A report by the Financial Stability Board (FSB) on Sunday appeared to confirm fears among policy makers that shadow banking is set to thrive, beyond the reach of a regulatory net tightening around traditional banks and their activities.
Officials at the European Commission in Brussels see closer control of the sector as important in preventing a repeat of the financial crisis that toppled banks over the past five years and rocked the euro zone.
The study by the FSB, set up by the world's top economies (G20) to police global finance, said shadow banking around the world more than doubled to £62 trillion in the five years to 2007 before the crisis struck.
But the size of the total system had risen to $67 trillion in 2011, more than the total economic output of all the countries in the study.
The multi-trillion dollar activities of hedge funds and private equity companies are often cited as examples of shadow banking.
But the term also covers investment funds, money-market funds and even cash-rich firms that lend government bonds to banks, and which in turn use them as security when taking credit from the European Central Bank
Even the man credited with coining the term, former investment executive Paul McCulley, gave a catch-all definition.
McCulley said he understood shadow banking to mean "the whole alphabet soup of levered up non-bank investment conduits, vehicles and structures", such as the special investment vehicles that many blamed for the financial crisis.
The United States had the largest shadow banking system, said the FSB, with assets of $23 trillion in 2011, followed by the euro area - with $22 trillion - and the United Kingdom - at $9 trillion.

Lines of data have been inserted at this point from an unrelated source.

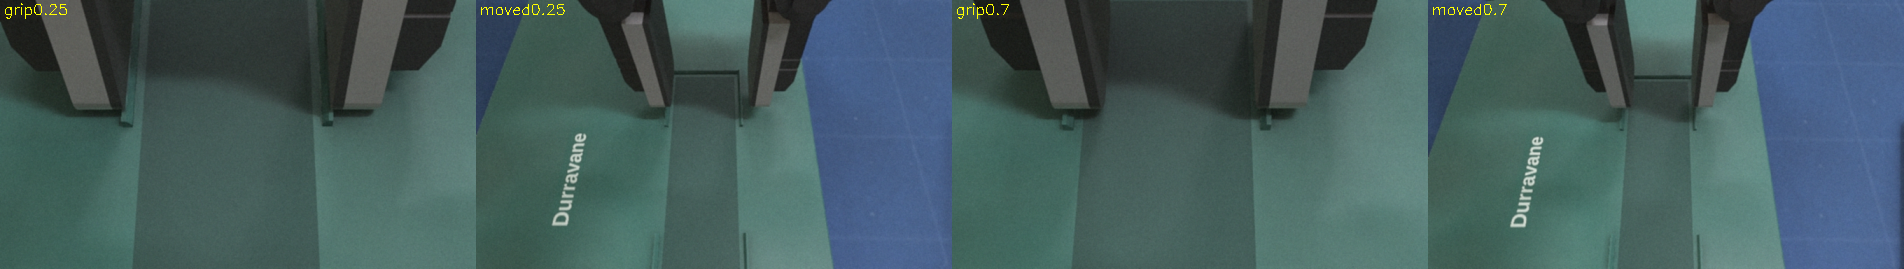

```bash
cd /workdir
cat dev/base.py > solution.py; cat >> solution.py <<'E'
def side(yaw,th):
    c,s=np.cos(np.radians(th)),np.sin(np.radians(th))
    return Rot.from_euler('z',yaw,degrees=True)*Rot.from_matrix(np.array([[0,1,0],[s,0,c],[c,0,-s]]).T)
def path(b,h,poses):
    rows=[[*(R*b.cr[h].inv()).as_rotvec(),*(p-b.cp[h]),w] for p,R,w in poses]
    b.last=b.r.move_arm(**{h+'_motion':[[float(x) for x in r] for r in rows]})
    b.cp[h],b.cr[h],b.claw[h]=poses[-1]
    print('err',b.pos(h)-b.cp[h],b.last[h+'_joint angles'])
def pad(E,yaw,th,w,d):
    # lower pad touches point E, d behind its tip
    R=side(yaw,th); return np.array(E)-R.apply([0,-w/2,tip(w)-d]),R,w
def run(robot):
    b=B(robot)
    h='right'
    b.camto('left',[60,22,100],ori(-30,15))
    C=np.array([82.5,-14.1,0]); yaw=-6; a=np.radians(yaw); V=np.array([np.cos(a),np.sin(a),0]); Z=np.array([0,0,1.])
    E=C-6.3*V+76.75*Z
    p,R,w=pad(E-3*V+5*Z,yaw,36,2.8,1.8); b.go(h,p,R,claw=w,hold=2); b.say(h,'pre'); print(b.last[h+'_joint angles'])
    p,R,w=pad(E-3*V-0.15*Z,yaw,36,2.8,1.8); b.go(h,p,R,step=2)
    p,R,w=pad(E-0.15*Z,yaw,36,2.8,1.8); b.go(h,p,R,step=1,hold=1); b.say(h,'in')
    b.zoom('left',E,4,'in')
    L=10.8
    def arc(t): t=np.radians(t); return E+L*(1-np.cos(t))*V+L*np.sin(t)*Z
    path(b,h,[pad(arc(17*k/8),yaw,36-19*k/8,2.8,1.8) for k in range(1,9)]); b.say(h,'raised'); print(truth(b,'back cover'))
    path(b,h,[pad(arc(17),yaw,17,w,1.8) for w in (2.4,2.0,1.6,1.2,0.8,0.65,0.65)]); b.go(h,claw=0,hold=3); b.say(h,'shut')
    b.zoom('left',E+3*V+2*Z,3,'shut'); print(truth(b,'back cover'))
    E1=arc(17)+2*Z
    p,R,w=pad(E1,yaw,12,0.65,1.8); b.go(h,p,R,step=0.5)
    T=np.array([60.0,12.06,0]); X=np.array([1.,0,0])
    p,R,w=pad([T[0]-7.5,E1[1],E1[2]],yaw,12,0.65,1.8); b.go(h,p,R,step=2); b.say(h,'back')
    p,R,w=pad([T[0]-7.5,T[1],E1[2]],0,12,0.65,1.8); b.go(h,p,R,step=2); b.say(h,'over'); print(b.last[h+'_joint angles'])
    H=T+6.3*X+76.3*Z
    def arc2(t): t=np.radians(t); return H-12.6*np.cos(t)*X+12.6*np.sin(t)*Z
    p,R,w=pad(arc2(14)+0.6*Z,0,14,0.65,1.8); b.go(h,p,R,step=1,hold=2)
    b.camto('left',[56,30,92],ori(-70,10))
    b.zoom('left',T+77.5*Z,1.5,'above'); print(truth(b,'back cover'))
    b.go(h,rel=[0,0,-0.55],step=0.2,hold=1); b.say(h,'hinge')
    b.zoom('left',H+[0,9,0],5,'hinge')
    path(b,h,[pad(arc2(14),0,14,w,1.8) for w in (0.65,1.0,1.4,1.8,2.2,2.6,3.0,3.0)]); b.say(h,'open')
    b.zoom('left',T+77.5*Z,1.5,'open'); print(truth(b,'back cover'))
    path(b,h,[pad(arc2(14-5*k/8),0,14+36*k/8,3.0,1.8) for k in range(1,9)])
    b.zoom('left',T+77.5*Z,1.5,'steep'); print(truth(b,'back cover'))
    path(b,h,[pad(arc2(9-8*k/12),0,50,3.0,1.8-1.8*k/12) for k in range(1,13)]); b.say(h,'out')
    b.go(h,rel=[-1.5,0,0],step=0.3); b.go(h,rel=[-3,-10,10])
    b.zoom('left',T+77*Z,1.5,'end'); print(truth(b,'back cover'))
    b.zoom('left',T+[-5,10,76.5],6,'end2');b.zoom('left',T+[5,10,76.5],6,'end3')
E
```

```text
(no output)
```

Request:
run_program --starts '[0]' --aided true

The US share of the global shadow banking system has declined in recent years, the FSB said, while the shares of the United Kingdom and the euro area have increased.
The FSB warned that tighter rules that force banks to hoard more capital reserves to cover losses could bolster shadow banking.
It advocates better controls, although cautions that shadow banking reforms should be dealt with carefully because the sector can also be a source of credit for business and consumers.
Forms of shadow banking can include securitisation, which can transform bank loans into a tradeable instrument that can then be used to refinance credit, making it easier to lend.
In the run-up to the crisis, however, banks such as Germany's IKB stored billions of euros of such instruments in off-balance sheet vehicles, which later unravelled.
Another example is a repurchasing agreement, or repo, where a player such as a hedge fund could sell government bonds it owns to a bank, agreeing to repurchase them later.
The bank may then lend those bonds onto another hedge fund, taking a position on the government debt. Such agreements are used by banks to lend and borrow. A risk could arise if one of the parties in the chain collapses.
The European Commission is expected to propose EU-wide rules for shadow banking next year.